The remarkable character of the city is influenced by the specific natural setting, playing an active role in shaping its overall appearance. Despite significant interventions, the original connection between the city and its environment is still preserved. The narrow portion of the riverbed chosen for its location, the mountain ridge on the right bank destined for the citadel, and the picturesque rocky plateau on the opposite side are prominently visible in the city's general silhouette. The minor structures of the Late Medieval urban fabric provide a favorable background to the architectural accents - Narikala Fortress and Metekhi Church - crowning these natural monuments.
Tbilisi holds great historical significance as the permanent capital of the Georgian state since its foundation up to the present. It served as a grand city on the historical Silk Road for centuries and became the center of the entire Caucasus from the 19th century onwards.

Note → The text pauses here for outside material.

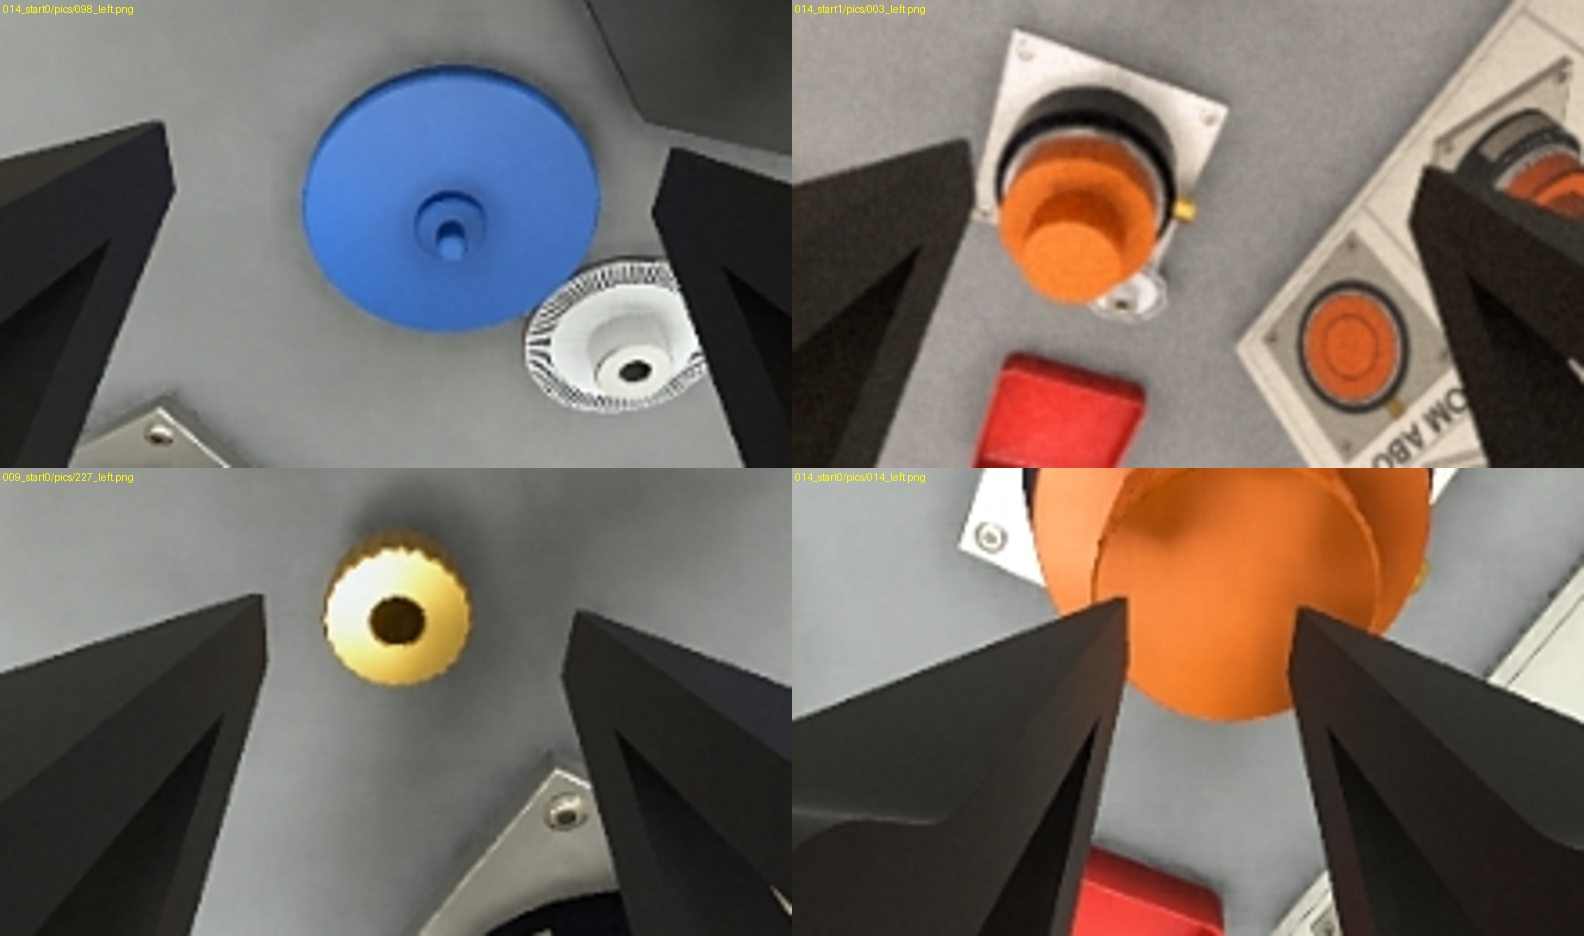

The city's architectural aspect is defined by the unique Tbilisian spirit and the character of residential houses, which have evolved within its community. These houses, with their age-old traditional dwelling types, reflect not only the way of life and tastes of the multi-national, free, and tolerant inhabitants but also create a warm and human environment that remains highly acceptable and desirable today. The traditional southern dwellings feature characteristic elements such as balconies and courtyards, which become integral components of Tbilisi dwelling houses. The organic interconnection of the city with the mountain slope and rocky plateau, the dynamics of street outlines, dwellings, views, ensembles of buildings, and the multi-layered urban fabric all contribute to Tbilisi's unique urban phenomenon, manifesting its historical significance. Despite the challenges of destruction and renovation, the city retains its originality and artistic individuality.